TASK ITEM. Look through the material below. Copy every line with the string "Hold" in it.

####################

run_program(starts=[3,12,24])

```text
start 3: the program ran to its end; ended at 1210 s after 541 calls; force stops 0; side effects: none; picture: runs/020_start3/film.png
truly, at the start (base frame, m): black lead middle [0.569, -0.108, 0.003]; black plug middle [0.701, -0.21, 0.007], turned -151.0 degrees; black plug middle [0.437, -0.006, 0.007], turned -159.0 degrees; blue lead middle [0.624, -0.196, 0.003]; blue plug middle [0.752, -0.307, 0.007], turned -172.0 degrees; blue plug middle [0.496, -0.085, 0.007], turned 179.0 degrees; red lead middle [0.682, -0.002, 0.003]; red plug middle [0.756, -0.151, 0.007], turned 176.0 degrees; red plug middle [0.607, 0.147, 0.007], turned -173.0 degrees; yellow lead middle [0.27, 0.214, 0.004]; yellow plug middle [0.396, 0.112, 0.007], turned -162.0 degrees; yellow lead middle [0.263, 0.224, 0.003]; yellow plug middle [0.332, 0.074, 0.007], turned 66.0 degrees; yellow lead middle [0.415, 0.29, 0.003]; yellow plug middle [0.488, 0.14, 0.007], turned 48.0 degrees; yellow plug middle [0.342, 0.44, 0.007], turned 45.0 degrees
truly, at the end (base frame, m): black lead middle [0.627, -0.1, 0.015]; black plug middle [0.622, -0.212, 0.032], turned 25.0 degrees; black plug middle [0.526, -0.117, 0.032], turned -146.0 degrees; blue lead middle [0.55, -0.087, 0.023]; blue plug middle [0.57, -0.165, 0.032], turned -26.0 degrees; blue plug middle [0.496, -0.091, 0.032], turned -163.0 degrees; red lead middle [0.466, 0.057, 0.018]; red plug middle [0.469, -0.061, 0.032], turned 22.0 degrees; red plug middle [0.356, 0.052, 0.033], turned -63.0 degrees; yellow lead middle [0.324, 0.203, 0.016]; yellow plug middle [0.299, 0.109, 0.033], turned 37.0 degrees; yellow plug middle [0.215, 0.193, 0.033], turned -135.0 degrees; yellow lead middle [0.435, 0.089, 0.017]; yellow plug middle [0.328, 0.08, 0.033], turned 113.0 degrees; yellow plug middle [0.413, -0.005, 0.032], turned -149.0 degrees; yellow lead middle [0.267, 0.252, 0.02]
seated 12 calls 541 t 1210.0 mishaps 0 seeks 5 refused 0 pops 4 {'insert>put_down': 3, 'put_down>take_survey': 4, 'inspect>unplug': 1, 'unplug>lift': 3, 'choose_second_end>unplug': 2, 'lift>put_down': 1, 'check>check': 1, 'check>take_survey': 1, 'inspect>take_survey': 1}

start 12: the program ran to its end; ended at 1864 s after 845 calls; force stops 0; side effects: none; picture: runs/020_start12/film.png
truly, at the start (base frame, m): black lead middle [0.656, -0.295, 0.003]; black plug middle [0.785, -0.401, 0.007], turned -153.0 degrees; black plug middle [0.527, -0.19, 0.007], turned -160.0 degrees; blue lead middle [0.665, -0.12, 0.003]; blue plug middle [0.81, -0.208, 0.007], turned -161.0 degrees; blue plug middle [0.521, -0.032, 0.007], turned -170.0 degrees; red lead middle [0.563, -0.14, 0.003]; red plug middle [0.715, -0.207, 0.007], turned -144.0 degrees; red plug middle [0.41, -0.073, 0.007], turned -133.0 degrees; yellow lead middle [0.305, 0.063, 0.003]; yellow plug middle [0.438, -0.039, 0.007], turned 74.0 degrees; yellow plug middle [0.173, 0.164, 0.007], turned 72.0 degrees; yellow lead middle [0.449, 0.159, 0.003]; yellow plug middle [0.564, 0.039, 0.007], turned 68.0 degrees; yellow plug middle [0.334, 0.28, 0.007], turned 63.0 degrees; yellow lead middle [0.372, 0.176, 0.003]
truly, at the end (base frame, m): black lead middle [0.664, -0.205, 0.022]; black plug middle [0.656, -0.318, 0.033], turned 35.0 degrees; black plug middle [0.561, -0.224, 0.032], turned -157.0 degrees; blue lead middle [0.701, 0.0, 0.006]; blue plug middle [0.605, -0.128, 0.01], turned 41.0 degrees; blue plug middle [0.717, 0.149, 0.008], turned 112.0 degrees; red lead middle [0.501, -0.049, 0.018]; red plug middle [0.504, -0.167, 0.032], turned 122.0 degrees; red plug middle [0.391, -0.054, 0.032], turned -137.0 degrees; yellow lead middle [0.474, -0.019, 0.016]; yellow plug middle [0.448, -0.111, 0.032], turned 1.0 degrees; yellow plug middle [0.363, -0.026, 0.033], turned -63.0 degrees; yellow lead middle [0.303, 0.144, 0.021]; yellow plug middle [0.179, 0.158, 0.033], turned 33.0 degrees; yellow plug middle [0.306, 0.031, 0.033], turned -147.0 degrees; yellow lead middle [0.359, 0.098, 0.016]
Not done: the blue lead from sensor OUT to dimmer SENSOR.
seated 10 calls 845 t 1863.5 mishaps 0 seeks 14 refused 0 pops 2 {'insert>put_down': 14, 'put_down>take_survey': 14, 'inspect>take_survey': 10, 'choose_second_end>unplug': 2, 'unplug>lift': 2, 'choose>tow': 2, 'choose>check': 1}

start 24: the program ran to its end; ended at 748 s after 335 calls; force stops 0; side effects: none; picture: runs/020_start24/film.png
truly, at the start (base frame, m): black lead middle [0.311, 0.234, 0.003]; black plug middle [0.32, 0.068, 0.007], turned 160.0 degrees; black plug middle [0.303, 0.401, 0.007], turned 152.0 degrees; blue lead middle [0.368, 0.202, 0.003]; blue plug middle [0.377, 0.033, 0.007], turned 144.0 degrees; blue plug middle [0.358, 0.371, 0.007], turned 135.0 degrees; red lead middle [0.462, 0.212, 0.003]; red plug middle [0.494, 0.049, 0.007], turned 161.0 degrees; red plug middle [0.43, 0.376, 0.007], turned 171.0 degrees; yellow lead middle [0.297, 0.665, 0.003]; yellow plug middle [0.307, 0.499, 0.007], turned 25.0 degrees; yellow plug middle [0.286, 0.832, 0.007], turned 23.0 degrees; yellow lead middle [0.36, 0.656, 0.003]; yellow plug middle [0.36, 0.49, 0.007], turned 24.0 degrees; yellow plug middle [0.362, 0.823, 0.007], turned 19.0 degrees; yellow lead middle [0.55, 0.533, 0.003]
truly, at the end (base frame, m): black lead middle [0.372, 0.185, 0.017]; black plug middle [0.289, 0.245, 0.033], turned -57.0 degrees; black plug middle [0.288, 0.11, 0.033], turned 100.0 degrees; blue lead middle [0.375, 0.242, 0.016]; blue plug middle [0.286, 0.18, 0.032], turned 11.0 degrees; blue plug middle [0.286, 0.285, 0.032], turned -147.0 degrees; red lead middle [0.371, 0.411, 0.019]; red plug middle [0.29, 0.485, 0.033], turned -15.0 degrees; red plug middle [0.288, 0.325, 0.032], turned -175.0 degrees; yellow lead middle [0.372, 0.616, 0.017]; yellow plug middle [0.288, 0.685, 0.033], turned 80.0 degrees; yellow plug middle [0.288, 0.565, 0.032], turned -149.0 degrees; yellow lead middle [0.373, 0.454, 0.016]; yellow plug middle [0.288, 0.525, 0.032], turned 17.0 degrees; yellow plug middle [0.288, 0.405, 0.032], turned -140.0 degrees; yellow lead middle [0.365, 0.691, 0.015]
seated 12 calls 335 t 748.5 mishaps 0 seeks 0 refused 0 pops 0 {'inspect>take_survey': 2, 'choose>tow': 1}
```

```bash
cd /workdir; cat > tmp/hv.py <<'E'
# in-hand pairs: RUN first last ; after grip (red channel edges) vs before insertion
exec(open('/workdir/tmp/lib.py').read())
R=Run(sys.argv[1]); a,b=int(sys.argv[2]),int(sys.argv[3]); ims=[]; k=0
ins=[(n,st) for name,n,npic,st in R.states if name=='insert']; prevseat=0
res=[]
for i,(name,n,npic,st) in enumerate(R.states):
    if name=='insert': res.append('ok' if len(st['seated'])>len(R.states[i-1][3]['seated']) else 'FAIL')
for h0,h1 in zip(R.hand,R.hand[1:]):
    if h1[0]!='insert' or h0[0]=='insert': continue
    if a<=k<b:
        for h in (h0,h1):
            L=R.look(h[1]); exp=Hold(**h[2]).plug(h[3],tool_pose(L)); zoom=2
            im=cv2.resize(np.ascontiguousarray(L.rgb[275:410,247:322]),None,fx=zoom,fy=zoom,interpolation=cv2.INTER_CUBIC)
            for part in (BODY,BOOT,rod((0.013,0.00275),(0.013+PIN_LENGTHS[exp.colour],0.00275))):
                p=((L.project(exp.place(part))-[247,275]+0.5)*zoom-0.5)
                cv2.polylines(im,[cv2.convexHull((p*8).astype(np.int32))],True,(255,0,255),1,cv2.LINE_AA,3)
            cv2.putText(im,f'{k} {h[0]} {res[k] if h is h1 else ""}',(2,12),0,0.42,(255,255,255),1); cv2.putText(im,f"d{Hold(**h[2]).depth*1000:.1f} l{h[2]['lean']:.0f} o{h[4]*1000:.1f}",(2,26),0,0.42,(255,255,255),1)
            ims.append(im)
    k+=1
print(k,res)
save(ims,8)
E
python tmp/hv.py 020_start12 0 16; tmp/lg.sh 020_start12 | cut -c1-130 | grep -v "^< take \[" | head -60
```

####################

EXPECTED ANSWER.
            L=R.look(h[1]); exp=Hold(**h[2]).plug(h[3],tool_pose(L)); zoom=2
            cv2.putText(im,f'{k} {h[0]} {res[k] if h is h1 else ""}',(2,12),0,0.42,(255,255,255),1); cv2.putText(im,f"d{Hold(**h[2]).depth*1000:.1f} l{h[2]['lean']:.0f} o{h[4]*1000:.1f}",(2,26),0,0.42,(255,255,255),1)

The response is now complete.